Lorsque Protexo ne réalise ni l’état des lieux d’entrée, ni l’état des lieux de sortie, notre Service Travaux peut comparer les deux documents déjà rédigés et chiffrer le montant des réparations à la charge du locataire. Nos critères qualitatifs ne changent pas, nos grilles de vétusté non plus.

Nous intervenons donc toujours de manière impartiale.

 

Nos grilles tarifaires sont validées avec nos clients et tiennent compte d’un coefficient de vétusté qui tient compte de 2 critères :

l’état du logement à l’entrée et la durée d’occupation des lieux.

Suite à l’état des lieux de sortie d’un local commercial ou d’un bail d'habitation, un chiffrage précis des réparations locatives peut être réalisé par notre service travaux afin de quantifier le montant de la remise en état des locaux suite aux éventuelles dégradations ou défauts d’entretien courant à la fin de bail du locataire sortant.

Protexo met à disposition toute son expertise en proposant des programmes de réparations adaptés, précis et réalistes.
Le constat des dégradations est alors aisément chiffrable et vous permet de programmer la remise en état nécessaire à la remise en location du bien et d’imputer la part locative sur le dépôt de garantie du contrat de bail du locataire sortant.

Notre société spécialisée réalise donc l’état des lieux de sortie du bien et définit le chiffrage des réparations locatives après l’avoir comparé à l’état des lieux d’entrée.

Nos services établissent un chiffrage des retenues locatives et traduisent financièrement les défauts d’entretien du logement ou les dégradations constatées dont est redevable le locataire. À l’issue de l’état des lieux de sortie, à réception de notre rapport, vous pouvez donc déduire directement ce chiffrage du dépôt de garantie du locataire.
Notre chiffrage est réalisé en fonction de grilles de vétusté.
Nous apportons, en conséquence, l’assurance d’un chiffrage impartial et exhaustif réalisé dans le respect des textes en vigueur.

Ainsi , en référence à l’Article 7 de la loi du 6 juillet 1989, la vétusté s’entend de l’usure normale liée à l’utilisation de la chose louée : elle est à la charge du bailleur.

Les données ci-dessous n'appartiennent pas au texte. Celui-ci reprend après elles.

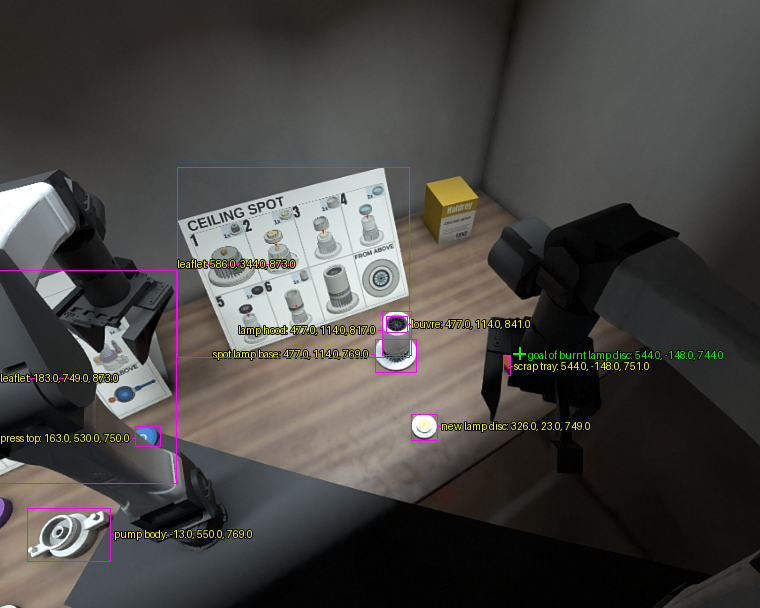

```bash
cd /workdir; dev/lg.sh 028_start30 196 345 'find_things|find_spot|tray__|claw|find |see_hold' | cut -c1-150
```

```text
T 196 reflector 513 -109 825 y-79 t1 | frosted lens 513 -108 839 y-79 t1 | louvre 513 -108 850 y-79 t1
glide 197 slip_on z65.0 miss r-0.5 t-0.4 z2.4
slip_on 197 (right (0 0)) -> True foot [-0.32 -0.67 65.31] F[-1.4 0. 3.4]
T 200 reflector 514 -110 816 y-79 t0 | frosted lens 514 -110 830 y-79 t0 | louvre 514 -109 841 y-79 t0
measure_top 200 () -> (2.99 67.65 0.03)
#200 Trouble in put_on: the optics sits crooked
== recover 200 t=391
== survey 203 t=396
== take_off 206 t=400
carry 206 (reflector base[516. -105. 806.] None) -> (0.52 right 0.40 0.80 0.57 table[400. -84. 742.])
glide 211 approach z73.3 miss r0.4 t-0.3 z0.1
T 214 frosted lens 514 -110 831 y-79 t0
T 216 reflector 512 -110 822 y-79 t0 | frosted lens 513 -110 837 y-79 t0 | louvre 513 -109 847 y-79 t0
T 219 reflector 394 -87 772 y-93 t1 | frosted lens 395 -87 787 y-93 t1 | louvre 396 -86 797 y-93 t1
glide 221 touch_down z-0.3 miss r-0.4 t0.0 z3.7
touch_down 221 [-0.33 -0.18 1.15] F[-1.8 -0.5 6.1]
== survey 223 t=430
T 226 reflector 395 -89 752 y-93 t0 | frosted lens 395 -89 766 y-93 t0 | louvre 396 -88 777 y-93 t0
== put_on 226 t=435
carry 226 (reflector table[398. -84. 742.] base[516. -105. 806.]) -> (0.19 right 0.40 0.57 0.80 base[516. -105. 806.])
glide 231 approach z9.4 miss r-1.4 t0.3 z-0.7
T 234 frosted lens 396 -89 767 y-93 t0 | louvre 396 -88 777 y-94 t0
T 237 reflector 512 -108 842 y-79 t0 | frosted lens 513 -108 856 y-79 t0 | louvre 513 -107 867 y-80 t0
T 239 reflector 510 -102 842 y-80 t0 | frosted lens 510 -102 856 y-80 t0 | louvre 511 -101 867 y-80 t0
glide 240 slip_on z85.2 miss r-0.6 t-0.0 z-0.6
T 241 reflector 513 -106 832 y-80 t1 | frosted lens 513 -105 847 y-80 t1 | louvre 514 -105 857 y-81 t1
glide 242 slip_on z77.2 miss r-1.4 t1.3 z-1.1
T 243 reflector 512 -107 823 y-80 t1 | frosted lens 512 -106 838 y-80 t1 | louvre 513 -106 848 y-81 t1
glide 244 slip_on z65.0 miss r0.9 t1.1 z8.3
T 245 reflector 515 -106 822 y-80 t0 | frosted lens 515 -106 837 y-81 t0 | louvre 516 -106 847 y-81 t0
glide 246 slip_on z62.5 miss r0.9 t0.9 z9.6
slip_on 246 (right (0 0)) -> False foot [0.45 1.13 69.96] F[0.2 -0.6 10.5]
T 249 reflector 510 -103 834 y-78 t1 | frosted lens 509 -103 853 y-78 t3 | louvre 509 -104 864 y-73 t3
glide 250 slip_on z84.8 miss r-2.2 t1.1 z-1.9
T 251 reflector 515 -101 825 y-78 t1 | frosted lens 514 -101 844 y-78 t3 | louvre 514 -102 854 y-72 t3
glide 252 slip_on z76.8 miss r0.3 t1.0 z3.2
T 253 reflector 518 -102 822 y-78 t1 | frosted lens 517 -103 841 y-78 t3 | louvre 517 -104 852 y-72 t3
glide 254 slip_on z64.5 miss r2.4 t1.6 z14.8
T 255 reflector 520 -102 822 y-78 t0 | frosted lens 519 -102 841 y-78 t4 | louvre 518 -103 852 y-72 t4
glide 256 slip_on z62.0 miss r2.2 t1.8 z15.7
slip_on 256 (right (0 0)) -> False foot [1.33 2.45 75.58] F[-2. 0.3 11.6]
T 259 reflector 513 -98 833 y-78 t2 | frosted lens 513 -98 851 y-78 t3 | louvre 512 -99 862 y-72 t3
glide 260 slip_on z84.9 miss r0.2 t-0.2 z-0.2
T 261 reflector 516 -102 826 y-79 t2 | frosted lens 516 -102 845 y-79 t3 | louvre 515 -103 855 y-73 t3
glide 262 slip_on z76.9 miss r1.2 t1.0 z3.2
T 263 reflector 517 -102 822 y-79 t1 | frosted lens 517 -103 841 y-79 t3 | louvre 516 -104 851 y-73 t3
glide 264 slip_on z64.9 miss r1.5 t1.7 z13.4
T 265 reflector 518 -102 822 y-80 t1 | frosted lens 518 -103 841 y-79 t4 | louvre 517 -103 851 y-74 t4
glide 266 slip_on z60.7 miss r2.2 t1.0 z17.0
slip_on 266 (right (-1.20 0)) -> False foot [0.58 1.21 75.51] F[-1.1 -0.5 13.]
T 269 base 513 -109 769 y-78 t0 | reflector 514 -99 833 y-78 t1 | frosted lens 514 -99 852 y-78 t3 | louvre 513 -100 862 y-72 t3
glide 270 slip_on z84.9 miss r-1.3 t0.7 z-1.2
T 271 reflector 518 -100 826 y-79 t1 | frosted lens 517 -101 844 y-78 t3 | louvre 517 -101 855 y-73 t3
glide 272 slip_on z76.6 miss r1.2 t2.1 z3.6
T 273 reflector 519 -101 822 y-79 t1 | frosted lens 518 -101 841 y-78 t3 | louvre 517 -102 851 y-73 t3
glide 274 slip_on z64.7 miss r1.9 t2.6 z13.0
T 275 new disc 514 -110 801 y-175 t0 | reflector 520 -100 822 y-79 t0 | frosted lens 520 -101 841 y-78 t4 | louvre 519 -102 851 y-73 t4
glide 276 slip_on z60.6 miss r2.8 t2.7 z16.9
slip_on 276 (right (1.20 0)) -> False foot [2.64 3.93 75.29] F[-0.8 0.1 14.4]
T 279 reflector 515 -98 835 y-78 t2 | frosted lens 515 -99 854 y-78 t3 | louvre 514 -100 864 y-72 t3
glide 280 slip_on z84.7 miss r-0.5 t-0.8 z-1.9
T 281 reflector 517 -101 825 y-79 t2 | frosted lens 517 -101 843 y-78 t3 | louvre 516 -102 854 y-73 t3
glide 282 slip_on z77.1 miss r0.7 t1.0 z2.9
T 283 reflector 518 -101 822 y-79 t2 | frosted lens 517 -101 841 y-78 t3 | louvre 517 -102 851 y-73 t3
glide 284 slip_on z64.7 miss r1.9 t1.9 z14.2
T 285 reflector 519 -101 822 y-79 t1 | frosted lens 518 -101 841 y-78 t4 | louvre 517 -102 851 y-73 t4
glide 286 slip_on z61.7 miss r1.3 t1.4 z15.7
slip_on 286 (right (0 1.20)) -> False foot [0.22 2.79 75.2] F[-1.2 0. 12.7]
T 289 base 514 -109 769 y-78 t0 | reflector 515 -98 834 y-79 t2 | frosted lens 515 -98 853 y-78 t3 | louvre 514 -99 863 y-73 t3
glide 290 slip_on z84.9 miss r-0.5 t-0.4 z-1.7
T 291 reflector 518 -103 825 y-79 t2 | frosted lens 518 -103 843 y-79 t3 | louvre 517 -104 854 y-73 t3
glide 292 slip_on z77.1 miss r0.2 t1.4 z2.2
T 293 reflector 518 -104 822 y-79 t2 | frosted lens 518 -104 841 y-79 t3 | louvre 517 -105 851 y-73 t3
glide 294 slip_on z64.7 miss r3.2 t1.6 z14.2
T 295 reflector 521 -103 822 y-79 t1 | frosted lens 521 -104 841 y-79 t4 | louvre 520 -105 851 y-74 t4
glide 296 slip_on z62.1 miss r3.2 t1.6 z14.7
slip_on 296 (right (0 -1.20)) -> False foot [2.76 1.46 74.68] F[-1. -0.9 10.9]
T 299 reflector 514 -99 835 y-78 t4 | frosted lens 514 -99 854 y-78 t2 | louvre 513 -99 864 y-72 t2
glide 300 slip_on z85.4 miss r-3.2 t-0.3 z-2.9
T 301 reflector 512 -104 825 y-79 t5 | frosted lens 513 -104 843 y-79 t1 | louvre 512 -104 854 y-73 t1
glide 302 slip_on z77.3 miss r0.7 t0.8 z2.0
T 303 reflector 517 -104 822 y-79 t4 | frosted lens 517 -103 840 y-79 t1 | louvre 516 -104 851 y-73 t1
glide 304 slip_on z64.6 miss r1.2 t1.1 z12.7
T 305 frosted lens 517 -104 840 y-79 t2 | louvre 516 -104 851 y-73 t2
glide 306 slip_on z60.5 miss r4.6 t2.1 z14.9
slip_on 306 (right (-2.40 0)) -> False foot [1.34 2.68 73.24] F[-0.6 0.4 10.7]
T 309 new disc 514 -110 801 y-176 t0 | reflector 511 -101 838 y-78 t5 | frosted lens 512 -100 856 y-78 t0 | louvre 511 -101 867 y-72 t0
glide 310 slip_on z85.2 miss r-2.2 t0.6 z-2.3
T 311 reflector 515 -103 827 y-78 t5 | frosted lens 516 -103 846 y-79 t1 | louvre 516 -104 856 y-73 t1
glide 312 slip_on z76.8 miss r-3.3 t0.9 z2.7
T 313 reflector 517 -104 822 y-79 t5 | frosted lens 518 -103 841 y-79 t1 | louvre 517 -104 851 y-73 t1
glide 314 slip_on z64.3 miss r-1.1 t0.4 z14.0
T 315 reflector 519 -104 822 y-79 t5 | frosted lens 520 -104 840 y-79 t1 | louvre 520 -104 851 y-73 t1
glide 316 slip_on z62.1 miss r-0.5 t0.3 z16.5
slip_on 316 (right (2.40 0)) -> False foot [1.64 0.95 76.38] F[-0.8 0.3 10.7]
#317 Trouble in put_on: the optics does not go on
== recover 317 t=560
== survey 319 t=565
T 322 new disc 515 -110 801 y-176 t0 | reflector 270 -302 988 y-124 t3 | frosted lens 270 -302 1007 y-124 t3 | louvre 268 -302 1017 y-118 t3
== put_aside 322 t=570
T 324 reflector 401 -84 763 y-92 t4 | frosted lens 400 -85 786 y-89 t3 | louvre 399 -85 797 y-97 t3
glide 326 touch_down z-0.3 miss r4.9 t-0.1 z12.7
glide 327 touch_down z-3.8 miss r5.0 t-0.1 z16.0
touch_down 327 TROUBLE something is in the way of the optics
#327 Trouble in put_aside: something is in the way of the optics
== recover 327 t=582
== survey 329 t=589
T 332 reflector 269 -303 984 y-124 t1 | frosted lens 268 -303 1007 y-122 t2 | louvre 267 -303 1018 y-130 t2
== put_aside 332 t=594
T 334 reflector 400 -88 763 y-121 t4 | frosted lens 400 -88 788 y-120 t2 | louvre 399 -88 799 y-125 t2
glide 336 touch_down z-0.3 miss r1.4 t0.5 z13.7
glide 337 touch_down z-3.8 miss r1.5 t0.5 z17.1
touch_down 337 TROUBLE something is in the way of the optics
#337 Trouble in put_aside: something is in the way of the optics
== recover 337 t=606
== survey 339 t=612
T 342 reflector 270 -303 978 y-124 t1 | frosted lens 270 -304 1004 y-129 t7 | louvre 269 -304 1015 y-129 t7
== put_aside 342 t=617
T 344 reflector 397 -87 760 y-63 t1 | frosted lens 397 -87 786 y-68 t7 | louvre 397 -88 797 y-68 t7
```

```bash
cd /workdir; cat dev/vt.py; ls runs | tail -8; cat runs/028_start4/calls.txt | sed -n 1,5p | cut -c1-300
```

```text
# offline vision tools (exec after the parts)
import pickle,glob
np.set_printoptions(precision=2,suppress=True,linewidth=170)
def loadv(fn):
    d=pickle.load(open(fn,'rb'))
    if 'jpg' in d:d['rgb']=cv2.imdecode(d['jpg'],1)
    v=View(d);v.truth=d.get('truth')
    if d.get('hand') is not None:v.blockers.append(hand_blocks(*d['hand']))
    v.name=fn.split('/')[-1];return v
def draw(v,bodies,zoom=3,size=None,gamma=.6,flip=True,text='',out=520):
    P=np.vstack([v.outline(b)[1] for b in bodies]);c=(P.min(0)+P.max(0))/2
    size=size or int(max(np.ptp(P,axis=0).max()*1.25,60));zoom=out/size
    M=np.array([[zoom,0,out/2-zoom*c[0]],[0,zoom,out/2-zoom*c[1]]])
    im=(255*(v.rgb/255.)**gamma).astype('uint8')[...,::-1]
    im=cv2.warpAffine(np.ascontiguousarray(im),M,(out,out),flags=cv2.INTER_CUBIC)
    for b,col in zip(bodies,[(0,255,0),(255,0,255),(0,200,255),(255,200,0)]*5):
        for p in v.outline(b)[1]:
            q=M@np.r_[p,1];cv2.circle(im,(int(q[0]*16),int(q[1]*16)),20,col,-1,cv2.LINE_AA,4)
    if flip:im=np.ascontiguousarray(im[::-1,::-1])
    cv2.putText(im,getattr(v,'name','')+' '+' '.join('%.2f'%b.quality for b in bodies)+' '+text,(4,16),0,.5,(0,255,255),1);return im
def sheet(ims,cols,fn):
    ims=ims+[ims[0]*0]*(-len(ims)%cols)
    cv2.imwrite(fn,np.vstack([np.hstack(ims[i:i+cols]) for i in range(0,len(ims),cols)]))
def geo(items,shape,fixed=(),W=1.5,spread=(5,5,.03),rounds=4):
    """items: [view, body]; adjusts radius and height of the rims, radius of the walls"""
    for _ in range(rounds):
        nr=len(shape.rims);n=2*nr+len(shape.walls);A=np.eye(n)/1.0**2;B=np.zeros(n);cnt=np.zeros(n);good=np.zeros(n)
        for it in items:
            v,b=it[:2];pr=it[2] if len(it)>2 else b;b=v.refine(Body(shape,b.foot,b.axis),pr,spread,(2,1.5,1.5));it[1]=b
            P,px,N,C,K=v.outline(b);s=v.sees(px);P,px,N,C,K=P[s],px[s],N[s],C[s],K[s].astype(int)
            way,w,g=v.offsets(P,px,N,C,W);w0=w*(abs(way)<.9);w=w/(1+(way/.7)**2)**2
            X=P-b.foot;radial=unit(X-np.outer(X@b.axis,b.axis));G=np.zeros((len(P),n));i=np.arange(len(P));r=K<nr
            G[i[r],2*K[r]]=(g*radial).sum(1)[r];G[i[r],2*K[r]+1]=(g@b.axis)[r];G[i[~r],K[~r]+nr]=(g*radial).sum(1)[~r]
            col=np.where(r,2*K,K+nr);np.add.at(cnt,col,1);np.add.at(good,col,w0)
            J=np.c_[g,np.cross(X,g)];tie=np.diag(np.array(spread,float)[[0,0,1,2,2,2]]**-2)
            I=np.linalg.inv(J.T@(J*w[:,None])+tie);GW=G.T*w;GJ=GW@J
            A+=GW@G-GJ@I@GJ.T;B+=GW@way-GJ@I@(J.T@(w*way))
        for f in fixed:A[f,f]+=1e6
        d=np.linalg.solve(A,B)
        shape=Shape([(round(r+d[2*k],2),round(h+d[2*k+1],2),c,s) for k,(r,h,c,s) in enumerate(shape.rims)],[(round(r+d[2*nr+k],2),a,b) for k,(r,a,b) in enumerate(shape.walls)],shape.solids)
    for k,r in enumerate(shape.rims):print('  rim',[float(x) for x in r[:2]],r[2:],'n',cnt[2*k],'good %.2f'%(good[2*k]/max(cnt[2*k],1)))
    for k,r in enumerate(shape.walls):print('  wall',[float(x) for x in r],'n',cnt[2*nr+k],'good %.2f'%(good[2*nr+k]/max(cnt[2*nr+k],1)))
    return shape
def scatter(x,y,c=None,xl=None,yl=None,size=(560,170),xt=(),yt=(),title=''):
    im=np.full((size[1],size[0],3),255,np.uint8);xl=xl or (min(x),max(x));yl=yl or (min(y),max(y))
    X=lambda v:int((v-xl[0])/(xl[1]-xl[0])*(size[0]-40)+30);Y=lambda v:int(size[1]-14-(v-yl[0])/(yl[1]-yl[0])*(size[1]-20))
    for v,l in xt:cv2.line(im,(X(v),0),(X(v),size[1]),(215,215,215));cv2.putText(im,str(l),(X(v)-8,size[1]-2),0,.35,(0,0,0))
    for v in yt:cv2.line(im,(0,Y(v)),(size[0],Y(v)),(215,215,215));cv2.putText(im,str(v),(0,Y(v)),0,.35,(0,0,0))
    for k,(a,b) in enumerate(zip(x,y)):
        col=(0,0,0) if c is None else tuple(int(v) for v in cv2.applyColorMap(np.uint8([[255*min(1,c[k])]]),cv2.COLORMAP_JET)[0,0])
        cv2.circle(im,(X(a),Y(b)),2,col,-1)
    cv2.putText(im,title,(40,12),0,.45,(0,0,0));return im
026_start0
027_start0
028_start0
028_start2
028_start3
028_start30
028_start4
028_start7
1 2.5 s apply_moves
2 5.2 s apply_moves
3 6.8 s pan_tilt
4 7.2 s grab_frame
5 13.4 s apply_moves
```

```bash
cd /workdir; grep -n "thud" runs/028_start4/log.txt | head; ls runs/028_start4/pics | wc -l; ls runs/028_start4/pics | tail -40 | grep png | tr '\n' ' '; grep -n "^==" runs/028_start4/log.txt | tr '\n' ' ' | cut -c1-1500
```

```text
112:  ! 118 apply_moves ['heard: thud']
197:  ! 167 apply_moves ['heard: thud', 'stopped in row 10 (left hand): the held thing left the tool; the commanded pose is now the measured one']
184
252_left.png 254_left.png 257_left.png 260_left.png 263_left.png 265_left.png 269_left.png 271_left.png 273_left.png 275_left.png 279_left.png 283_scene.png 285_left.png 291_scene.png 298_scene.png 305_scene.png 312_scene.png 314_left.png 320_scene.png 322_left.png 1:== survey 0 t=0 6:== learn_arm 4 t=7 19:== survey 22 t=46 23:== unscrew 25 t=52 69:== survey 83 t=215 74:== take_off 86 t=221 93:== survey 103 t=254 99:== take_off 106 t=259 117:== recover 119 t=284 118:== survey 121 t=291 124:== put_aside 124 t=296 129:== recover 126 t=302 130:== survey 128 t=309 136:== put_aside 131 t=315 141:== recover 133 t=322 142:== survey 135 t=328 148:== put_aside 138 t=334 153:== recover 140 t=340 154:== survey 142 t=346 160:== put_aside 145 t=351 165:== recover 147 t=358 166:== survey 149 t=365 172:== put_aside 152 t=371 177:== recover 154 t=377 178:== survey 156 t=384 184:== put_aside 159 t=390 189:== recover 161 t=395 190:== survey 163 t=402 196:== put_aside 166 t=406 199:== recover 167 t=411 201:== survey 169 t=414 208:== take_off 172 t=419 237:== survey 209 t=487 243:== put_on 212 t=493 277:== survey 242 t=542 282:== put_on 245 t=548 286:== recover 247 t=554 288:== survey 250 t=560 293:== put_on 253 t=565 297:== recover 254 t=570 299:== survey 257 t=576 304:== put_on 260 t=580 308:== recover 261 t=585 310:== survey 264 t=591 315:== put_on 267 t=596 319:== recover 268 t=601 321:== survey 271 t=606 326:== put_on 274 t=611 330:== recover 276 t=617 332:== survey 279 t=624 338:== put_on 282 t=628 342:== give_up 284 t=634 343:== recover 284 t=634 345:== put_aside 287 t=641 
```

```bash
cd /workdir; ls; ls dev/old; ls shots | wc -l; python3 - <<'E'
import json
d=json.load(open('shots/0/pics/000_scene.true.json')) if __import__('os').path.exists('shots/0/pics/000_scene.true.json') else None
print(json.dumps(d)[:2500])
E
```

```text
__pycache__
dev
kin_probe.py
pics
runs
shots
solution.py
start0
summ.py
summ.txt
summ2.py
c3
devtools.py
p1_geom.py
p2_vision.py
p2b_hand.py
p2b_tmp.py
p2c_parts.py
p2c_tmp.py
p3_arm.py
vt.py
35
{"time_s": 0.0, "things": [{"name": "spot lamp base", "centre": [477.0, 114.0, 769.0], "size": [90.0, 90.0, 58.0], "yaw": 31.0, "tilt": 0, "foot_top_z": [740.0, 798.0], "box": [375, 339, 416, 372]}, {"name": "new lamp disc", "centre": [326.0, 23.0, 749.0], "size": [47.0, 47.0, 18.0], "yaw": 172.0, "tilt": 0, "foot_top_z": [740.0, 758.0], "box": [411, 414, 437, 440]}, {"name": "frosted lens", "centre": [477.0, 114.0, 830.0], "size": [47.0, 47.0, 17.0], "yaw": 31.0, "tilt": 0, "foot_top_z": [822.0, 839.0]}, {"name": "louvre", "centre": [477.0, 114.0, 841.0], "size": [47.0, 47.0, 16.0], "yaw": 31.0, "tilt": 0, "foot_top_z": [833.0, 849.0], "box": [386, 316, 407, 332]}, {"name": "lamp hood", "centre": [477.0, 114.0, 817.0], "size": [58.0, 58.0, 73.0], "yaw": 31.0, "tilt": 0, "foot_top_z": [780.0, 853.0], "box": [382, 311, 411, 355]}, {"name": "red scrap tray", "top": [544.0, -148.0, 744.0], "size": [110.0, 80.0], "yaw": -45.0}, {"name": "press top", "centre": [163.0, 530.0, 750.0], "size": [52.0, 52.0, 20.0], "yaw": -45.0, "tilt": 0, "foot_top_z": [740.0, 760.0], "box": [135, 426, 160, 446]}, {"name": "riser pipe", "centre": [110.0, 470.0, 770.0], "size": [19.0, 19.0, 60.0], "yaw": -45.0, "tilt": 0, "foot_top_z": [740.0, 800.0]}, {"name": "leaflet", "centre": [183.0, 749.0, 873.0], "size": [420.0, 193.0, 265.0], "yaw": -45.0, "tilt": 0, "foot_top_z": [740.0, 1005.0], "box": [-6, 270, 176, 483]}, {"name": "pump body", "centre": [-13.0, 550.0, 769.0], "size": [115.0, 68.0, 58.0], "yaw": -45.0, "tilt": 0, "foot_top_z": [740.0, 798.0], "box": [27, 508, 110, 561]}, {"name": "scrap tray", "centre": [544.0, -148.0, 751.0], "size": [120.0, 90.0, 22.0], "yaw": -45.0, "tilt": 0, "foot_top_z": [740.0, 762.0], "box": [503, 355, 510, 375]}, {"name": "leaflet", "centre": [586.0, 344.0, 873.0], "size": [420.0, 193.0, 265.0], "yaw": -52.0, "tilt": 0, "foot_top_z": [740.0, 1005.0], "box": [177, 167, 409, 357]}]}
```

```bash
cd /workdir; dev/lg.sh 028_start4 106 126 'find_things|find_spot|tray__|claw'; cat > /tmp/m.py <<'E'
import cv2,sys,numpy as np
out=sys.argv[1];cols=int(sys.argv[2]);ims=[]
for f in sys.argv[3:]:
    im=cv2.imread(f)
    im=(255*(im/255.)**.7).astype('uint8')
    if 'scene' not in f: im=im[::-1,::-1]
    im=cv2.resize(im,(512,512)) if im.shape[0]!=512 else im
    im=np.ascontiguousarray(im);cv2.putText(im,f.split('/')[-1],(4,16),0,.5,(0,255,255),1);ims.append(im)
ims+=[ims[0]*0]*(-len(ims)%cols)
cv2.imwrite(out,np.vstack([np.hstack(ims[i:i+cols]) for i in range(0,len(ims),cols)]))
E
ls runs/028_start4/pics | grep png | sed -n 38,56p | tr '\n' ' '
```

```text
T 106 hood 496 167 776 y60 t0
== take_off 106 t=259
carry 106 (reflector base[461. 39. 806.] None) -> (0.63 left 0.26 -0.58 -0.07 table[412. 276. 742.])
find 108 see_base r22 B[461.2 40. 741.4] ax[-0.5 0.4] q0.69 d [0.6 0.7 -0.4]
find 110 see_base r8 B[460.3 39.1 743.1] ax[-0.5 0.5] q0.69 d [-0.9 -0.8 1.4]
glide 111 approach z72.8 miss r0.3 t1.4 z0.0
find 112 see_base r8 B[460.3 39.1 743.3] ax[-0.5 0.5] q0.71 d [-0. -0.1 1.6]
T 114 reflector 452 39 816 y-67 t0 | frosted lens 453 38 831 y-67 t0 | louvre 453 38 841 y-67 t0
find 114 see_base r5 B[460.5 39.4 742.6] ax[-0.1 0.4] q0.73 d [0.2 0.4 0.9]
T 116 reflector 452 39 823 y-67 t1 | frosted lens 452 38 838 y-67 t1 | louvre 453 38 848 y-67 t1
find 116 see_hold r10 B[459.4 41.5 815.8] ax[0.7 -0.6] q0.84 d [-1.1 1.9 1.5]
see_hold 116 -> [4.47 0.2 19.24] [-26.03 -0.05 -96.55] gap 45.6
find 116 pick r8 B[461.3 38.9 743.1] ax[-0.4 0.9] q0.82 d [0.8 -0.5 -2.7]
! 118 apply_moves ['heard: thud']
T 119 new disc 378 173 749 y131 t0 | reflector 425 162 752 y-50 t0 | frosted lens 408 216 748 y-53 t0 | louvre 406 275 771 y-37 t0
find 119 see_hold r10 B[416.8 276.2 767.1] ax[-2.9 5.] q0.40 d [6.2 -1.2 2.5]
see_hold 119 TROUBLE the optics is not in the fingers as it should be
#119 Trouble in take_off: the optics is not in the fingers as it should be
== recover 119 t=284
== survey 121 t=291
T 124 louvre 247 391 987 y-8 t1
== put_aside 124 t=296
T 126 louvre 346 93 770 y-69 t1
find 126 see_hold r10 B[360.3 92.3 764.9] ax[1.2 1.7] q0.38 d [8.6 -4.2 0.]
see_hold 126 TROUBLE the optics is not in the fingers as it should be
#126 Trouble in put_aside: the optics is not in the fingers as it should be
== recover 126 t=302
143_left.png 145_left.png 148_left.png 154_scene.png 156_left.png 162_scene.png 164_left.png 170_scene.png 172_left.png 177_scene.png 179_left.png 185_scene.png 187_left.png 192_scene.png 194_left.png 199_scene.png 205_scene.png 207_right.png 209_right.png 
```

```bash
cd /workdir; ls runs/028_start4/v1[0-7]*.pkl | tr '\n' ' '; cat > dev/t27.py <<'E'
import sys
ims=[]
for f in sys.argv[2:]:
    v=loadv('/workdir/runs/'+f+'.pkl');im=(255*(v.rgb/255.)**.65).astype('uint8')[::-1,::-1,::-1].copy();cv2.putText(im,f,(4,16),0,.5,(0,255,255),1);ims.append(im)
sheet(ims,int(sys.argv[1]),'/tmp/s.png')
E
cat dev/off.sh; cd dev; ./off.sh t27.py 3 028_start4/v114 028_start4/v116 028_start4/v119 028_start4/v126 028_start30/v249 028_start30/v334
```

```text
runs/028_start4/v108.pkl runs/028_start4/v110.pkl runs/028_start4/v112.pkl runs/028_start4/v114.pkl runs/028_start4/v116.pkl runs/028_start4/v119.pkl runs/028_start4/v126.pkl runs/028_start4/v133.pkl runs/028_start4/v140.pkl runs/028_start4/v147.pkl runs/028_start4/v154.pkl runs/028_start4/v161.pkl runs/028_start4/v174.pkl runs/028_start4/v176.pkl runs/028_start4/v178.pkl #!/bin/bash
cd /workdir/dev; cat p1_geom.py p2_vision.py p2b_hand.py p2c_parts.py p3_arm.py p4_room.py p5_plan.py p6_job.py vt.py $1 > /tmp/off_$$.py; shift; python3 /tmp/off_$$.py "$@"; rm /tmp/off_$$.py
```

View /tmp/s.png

Il en est de même pour les réparations occasionnées par malfaçon, vice de construction ou de fabrication, cas fortuite ou de force majeur.

À contrario, les dégradations, qui sont des détériorations consécutives à une utilisation anormale des équipements et des éléments du logement, par le locataire, sont à sa seule charge, à moins qu’il ne prouve qu’elles ont eu lieu par cas de force majeur, par la faute du bailleur ou par le fait d’un tiers qu’il n’a pas introduit dans le logement.
Reste également à la charge du locataire :
- Les réparations ayant le caractère de réparations locatives, tel que précisé dans le décret 87-712 du 26 aout 1987.
- La totalité de la remise des lieux en l’état initial lorsque ceux-ci ont subit des transformations, sans l’accord écrit du bailleur
- La totalité des dépenses consécutives à un défaut d’hygiène ou le débarras des lieux loués.

Application des abattements pour vétusté en cas de dégradation
En cas de dégradation par le locataire sortant, pendant la durée d’occupation, les abattements pour vétusté sont applicables aux divers éléments de la chose louée.
Les abattements pour vétusté sont calculés en fonction de l’âge des éléments considérés et par référence à une durée de vie théorique figurant dans la grille de vétusté.

Franchise
Pendant les premières années d’utilisation normale à compter de l’état des lieux d’entrée ou de leur utilisation, les équipements ne doivent pas subir de détériorations. Il est donc prévu une période de franchise pendant laquelle il n’est pas appliqué d’abattement pour vétusté.